Die Freien Wähler verlangen deshalb nun klare Vorgaben und eine effektive Erfolgskontrolle: „Bis zum Ende der vierten Klasse sollte jedes Kind den Freischwimmer erreichen“, fordert Michael Piazolo von den Freien Wählern. Zudem solle das Ministerium für kleinere Gruppen mit maximal 15 Kindern im Schulschwimmen sorgen. Die Grünen würden sich schon mit dem „Seepferdchen“als Beleg erfolgreichen Schwimmunterrichts zufrieden geben. Dieses Abzeichen sei schließlich die Minimalanforderung, „um die Sicherheit der Kinder zu gewährleisten“, findet Gehring.
Gegen den Willen der CSU hat die Opposition zudem kürzlich eine Expertenanhörung im Landtag zur Schwimmfähigkeit in Bayern durchgesetzt. Der Schwimmunterricht scheitere nämlich allzu oft schon an der fehlenden Verfügbarkeit geeigneter Bäder, kritisiert die Opposition. In der Tat hatte die Staatsregierung bereits im Frühjahr einräumen müssen, dass rund ein Drittel der 910 öffentlichen Hallen- und Freibäder in Bayern sanierungsbedürftig ist. 51 Bäder seien gar von einer Schließung bedroht. „Der Freistaat hat eine Verantwortung für öffentliche Schwimmbäder“, findet der Grüne Gehring – auch wenn die Bäder in der Regel den Kommunen gehören. Alle Kinder hätten ein Recht darauf, schwimmen zu lernen.

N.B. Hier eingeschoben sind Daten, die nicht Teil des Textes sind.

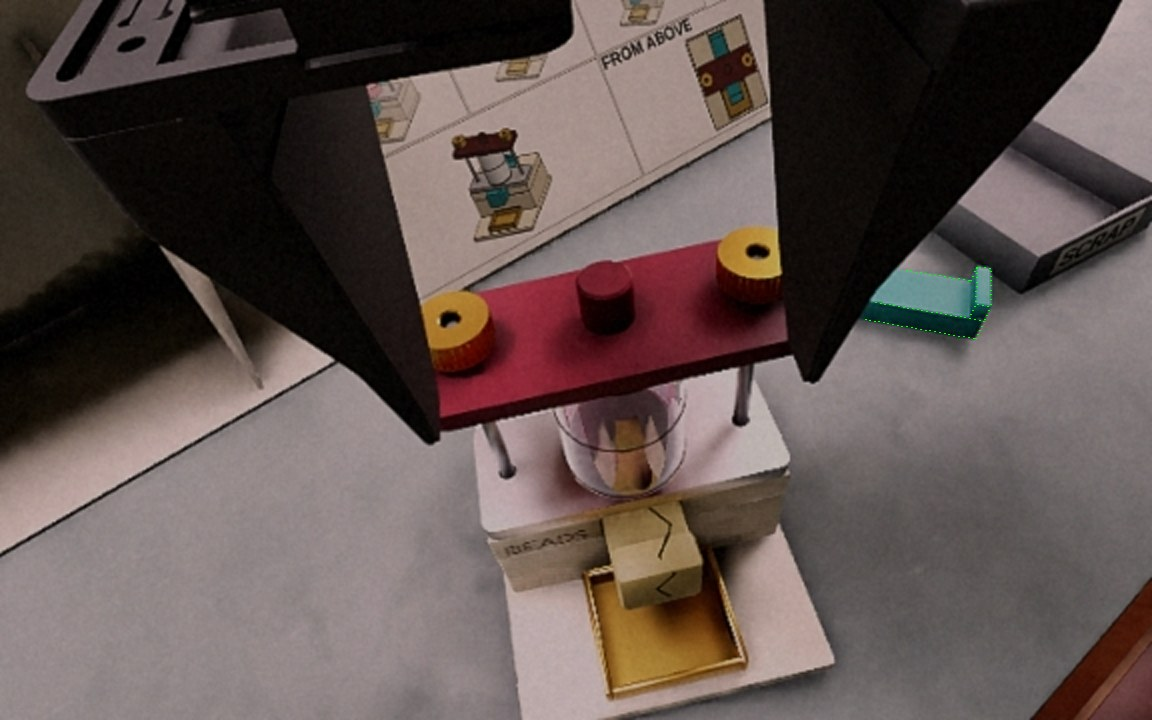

Letzteres bestreitet man auch bei der CSU-Landtagsmehrheit nicht. Die Reformforderungen der Opposition weist man dort aber genauso entschieden zurück wie den Vorwurf einer mangelhaften staatlichen Unterstützung der Kommunen bei der Schwimmbadsanierung. „Die kommunale Ebene hat so viel Geld wie nie“, findet etwa der Bildungspolitiker Gerhard Waschler (CSU): Wenn eine Kommune ihr Schwimmbad wirklich sanieren wolle, „dann kann sie das auch erreichen“.
Tatsächlich bietet der Freistaat im Rahmen des kommunalen Finanzausgleichs für „bedarfsnotwendige Schulschwimmbäder“eine Förderquote von bis zu 90 Prozent. Erforderlich ist dafür allerdings „eine regelmäßige Nutzung von mindestens 60 Sportklassen“, so das Kultusministerium. Eine Nutzungsquote, die längst nicht jedes schulisch genutzte Schwimmbad erreicht. Die Sanierung „nicht schulisch bedarfsnotwendiger“kommunaler Schwimmbäder sei aber „grundsätzlich keine originäre Aufgabe“des Freistaats.
Allerdings hat auch die LandtagsCSU die Brisanz maroder Schwimmbäder im anstehenden Wahljahr offenbar erkannt: Mit den Kommunen soll nun über eine zusätzliche Sanierungsförderung geredet werden. Selbst ein Sonderprogramm über mehrere hundert Millionen Euro scheint möglich. Darüber hinaus ist man bei der CSU der Ansicht, dass mögliche Schwimmdefizite bayerischer Kinder nicht allein ein staatliches Problem sind. „Wo bleibt denn die Verantwortung der Eltern?“, fragt etwa Bildungspolitikerin Ute Eiling-Hütig. Man könne nicht immer alles nur auf den Schulen abladen.